Face à ces jeux de dupes, une nouvelle forme de jeu se développe, le terrorisme contre les intérêts américains. Le jeu de mots des nations qui ont appris à jouer avec les noms de leurs ennemis. Face à ces terroristes, le capitalisme américain continue à jouer avec les cartes des guerres anciennes : recueillir des informations, des milliers d’informations, des milliards de noms, de mots, d’idées, qui seront ensuite analysées pour tenter de déchiffrer le sens de cette nouvelle violence. Mais la force du terrorisme tient à son usage du langage, à son art de manipuler les noms. Un art qui fascine James, mais dont il ne parvient jamais à saisir les nuances, pas plus qu’il n’est capable de saisir les nuances des mots de son épouse Kathryn.
Un livre brillant, qui joue avec les mots, avec l’histoire, avec les personnages, avec le lecteur. Une plongée dans des mondes mystérieux et à jamais séparés. Un vol au-dessus d’un nid de coucous avides et inconstants, perdus et amers. “(…) c’est que l’Asie centrale est un endroit d’où les peuples déferlent. En fait, sont-ce uniquement les gens à la peau sombre qui déferlent de l’Asie Centrale, ou est-ce simplement que l’Asie Centrale est un endroit d’où peuvent déferler des peuples de toutes couleurs, à l’exception des Aryens? Parlons nous de race, de langue, de géographie?”(p.359)

Sherman Alexie – Le premier qui pleure a perdu – Gallimard jeunesse 2009

9782226180179.gifSherman Alexie, indien Spokane, cœur d’Alène, qui depuis une dizaine d’années maintenant met en scène sa vie et ses réflexions sur le curieux destin de l’amérindien moderne.

Junior nous raconte sa vie ? Quatorze années pénibles qui commencent le plus mal possible puisque Junior a la mauvaise idée de venir au monde dans une des réserves les plus pauvres du territoire, dans une famille d’alcooliques et avec une anomalie cérébrale. Bien mal parti dans la vie, il va pourtant passer ce premier cap difficile et contre l’avis quasi unanime des médecins du cru, survivre et pousser tant bien que mal. Plutôt mal en l’occurrence, avec un nombre de tares physiques impressionnant.

Alors Junior développe la seule qualité qui vaille dans ce monde, un humour noir mordant et désopilant qui lui permet de passer chaque étape et chaque avanie pas toujours entier, mais toujours brillamment. Il développe son talent pour le dessin et met en scène sa vie, celle des siens, de son univers avec le  même humour qui lui permet de se faire des amis improbables.

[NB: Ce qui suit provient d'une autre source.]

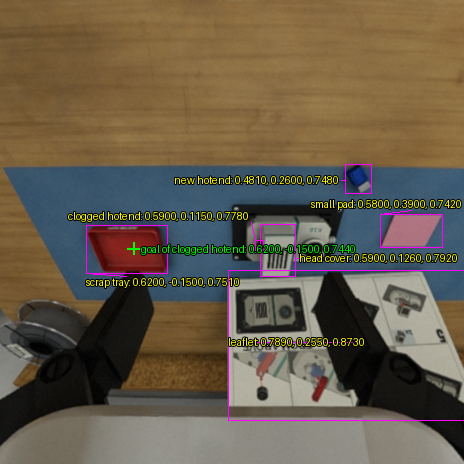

Jeté malgré lui dans un monde pour le moins compliqué, il semble avoir un don pour tomber sur les hommes et les femmes qui d’une manière ou d’une autre lui sont de bon conseil. Ainsi, il quitte l’école de la réserve pour intégrer l’école de la réussite du coin, 40% de passages au Collège ! Là il parvient à séduire la jolie blonde aux yeux clairs et à impressionner le chef des durs de l’école. Et ainsi à poursuivre son aventure.

Sherman Alexie maitrise avec talent cet art délicat de raconter son histoire avec humour et distance en ne perdant jamais ce don de parler avec amour et finesse de sa famille. La mort est omniprésente dans ce court récit, la perte des êtres chers et le moyen d’y faire face.